30 Mar 2014

Psalm 140


For the first time in not quite a year I have made another addition to my online collection of Genevan Psalms. This latest effort is Psalm 140, one of the so-called imprecatory Psalms that calls down God's wrath on the wicked. The imprecatory Psalms are sometimes an embarrassment to Christians, who may find themselves uncomfortable with references to God's anger and judgement. After all, does not Jesus command us to turn the other cheek and to love our enemies? Do these commands not supplant the harsher logic of the old covenant? In fact, however, Psalm 140 and Jesus' Sermon on the Mount are not in conflict with each other, as Dietrich Bonhoeffer points out:

The enemies referred to here are enemies of the cause of God, who lay hands on us for the sake of God. It is therefore nowhere a matter of personal conflict. Nowhere does the one who prays these psalms want to take revenge into his own hands. He calls for the wrath of God alone (cf. Romans 12:19). Therefore he must dismiss from his own mind all thought of personal revenge; he must be free from his own thirst for revenge. Otherwise, the vengeance would not be seriously commanded from God.

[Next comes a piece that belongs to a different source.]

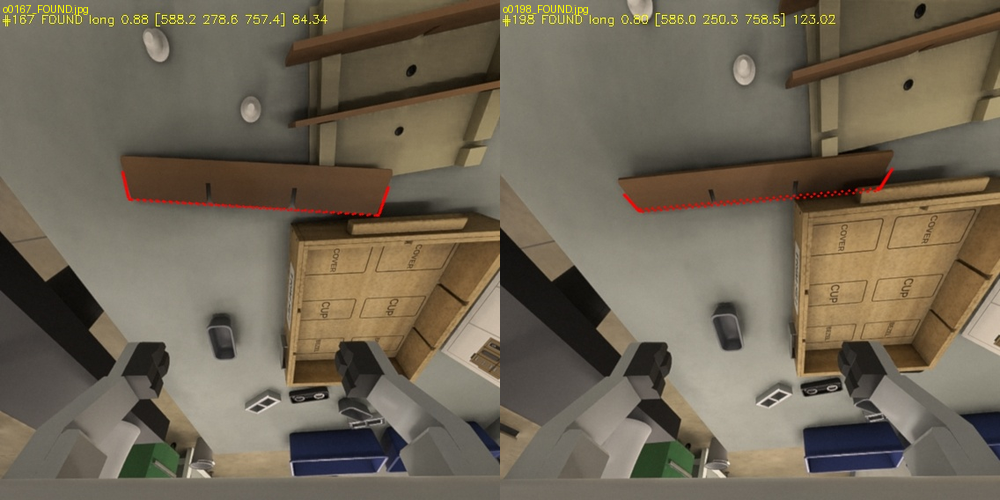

Furthermore, in no way can we truly access the mercy of God if we do not first recognize that God is a God of justice who rightly judges sin. Only when we bring ourselves to fear God's righteousness can we freely accept his forgiving grace in our own lives. If we dare to rush too quickly into God's mercy, bypassing his justice, we are left with a permissive god of our own making, not the God who has revealed himself in Jesus Christ. Grace then becomes "cheap grace," as Bonhoeffer famously labelled it.

The melody to this Psalm is in the Hypoionian mode, or what we nowadays would call a major key. The score is posted here. The Decalogue is also set to this tune in the 1562 edition of the Genevan Psalter. The text is my 83rd Genevan versification, and it is unrhymed.

Incidentally, I might point out here that the 11-month gap between my versification and arrangement of Psalms 66 and 140 has been due to two factors:

First, I have been preoccupied recently with preparations for the publication of my most recent book, We Answer to Another. which was released just over two weeks ago.

Second, since September of last year I have been working on a second psalter project, with psalm versifications set to original melodies of my own composition. Although I have thus far posted only two of these on my website, Psalms 23 and 29, I have actually written forty-five fresh metrical psalms to be sung to a slightly fewer number of tunes. This too is an ongoing project for which I have not yet come up with a satisfactory title.* I plan to post a few more of these at some point in the near future, along with a description of the principles undergirding this project.

* My tongue-in-cheek working title for this growing collection is Psalms of David (Koyzis).